For Immediate Release

Office of Press Relations
press@usaid.gov

Statement by Administrator Samantha Power

In the small town of Dodota, Ethiopia – population 96,000 – health workers go to extraordinary lengths to track malaria. With only two health centers for a town where every single person has an elevated risk of contracting or dying from malaria, health workers are essential foot soldiers in the battle to keep the disease at bay, going door to door, asking residents if anyone inside has suspicious symptoms. And when COVID-19 descended on Dodota, these health workers doubled down, equipped only with hand sanitizer and masks – testing patients with fever not just for malaria, but for COVID; spreading awareness of social distancing and handwashing; and, when necessary, directing COVID patients into isolation.

Across the world, health workers like the ones in Dodota are on the front lines finding ways to deliver lifesaving health care where it is needed. They cross rope bridges to vaccinate children in remote mountain communities, or go door-to-door in crowded urban areas to spread awareness of how to prevent the spread of tuberculosis. In places like Gaza, Ukraine, and Sudan, they risk their own lives to provide urgently needed medical care to those who most need it. Their dedication, sacrifice, and effectiveness is crucial to expanding global access to health care – and to making this year’s World Health Day theme of “My Health, My Right” a reality across the world.

Many parts of the development and health communities have long recognized the value of these health workers, and the care they provide. After the 1977 World Health Assembly declared a global goal of “Health for All by the Year 2000,” member governments immediately followed up with the Alma Ata Declaration – which identified primary health care as the most important tool in the toolbox for achieving that goal. Though global investments in primary health care still fell significantly short, the investments that were made – especially those supporting primary health care workers – had a significant positive impact. 

In 2002, for example, Thailand’s government trained a million community health workers to provide essential primary care in hospitals and households across Thailand. Thanks in large part to these investments, today, malaria deaths have been nearly eliminated in the country, with just 6 deaths in 2023. Ninety-nine percent of newborns receive immunizations against tetanus nationwide, and 90 percent of pregnant women attend at least four prenatal care appointments. 

But more action is needed to support health workers and the care they provide – especially in the wake of the COVID-19 pandemic and amid protracted conflicts, which overwhelm health systems all over the world and place further pressure on the already under-resourced health workforce. As of 2023, the World Health Organization identifies 55 countries as facing dangerous shortages of health workers – a more than 15 percent increase from the previous year. More than a third of those countries are in Africa – which bears a quarter of the world’s burden of illness, but has just 4 percent of its health workers. Health workers have to work in difficult, often dangerous conditions with inadequate rights and protections: low or no pay, impossibly long hours, insufficient protective equipment, and even harassment and violence. These issues are magnified for women health workers, who make up 70 percent of the health workforce worldwide. 

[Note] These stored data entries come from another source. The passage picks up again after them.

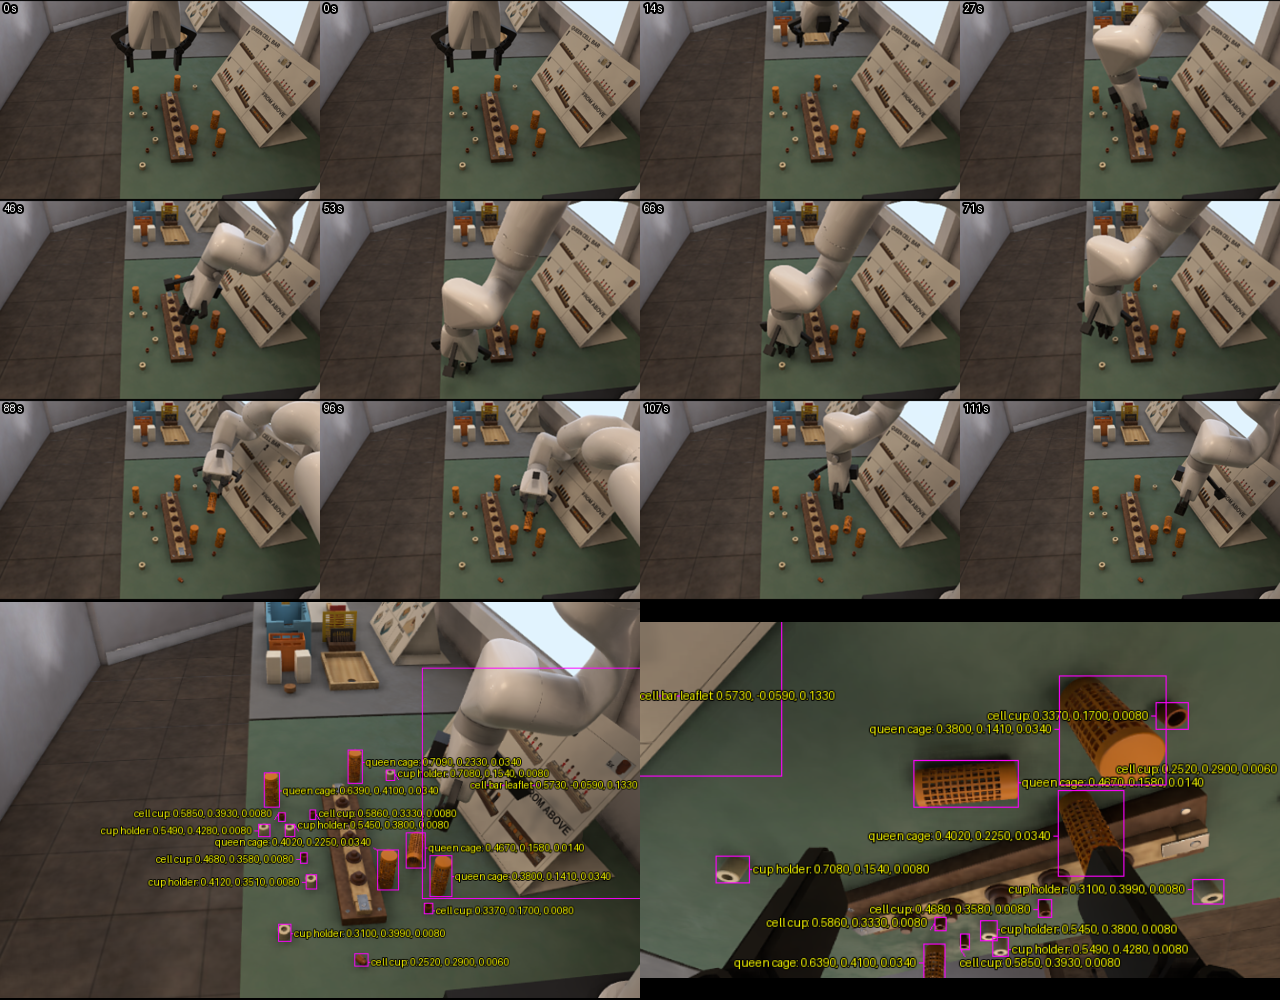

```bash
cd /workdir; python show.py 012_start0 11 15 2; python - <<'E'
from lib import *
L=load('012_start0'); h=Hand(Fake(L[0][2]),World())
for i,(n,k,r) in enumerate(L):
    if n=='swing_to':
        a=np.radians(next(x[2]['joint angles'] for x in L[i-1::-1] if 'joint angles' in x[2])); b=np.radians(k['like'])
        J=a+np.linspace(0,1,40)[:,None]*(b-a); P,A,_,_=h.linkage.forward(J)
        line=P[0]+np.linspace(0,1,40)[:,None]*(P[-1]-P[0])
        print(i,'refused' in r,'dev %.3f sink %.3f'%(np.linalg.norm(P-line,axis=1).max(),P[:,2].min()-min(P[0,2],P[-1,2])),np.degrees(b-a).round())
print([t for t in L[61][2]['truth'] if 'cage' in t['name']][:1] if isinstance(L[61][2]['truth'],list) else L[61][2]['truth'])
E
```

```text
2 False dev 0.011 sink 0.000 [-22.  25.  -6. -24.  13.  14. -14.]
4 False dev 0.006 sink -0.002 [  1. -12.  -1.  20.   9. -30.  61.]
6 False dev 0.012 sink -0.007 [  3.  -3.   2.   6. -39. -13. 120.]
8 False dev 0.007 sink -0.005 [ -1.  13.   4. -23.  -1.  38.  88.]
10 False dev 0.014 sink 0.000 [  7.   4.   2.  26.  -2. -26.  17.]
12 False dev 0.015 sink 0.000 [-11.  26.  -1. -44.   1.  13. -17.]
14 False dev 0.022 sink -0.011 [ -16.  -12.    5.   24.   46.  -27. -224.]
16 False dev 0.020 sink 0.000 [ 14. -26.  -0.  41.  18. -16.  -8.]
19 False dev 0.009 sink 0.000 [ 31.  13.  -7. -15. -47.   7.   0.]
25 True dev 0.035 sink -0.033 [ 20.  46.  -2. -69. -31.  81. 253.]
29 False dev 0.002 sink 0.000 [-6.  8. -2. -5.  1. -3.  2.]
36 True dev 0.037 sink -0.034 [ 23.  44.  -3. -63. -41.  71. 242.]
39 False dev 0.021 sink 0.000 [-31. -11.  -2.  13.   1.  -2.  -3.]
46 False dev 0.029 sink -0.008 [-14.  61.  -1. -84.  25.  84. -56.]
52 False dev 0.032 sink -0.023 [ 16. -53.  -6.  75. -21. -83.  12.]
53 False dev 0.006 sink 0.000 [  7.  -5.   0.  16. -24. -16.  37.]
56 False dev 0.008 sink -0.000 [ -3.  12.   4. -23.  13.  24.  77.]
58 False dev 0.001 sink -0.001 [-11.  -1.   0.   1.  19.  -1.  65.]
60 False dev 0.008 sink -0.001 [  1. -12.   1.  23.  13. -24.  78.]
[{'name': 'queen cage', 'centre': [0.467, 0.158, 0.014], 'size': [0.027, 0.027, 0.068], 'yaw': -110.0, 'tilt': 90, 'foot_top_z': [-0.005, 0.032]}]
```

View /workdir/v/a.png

President Biden has already identified the need for more investments in the global health workforce, including through his Global Health Worker Initiative aimed at helping partner governments protect and fairly compensate health workers around the world – including health workers who deliver primary health care. USAID has been advancing these efforts across its global health work, including, most recently, through Primary Impact, which launched last year and is now operational in 12 countries across Africa and Asia. Primary Impact focuses on strengthening all aspects of primary health care – and as part of that goal, focuses on increasing investments in the global health workforce. We are partnering with governments to better protect and retain health workers, especially women, while also helping them to expand the health workforce. We’re also collaborating with partners such as the World Bank, UNICEF, and WTO to help raise the additional resources countries need to address these urgent priorities.

On World Health Day, USAID will continue investing in primary health workers around the world – the people who are crucial to expanding access to high-quality, affordable, accessible health care to everyone. If others join us in these investments, we can together save tens of millions of lives – and get closer to that enduring but elusive goal of “health for all.”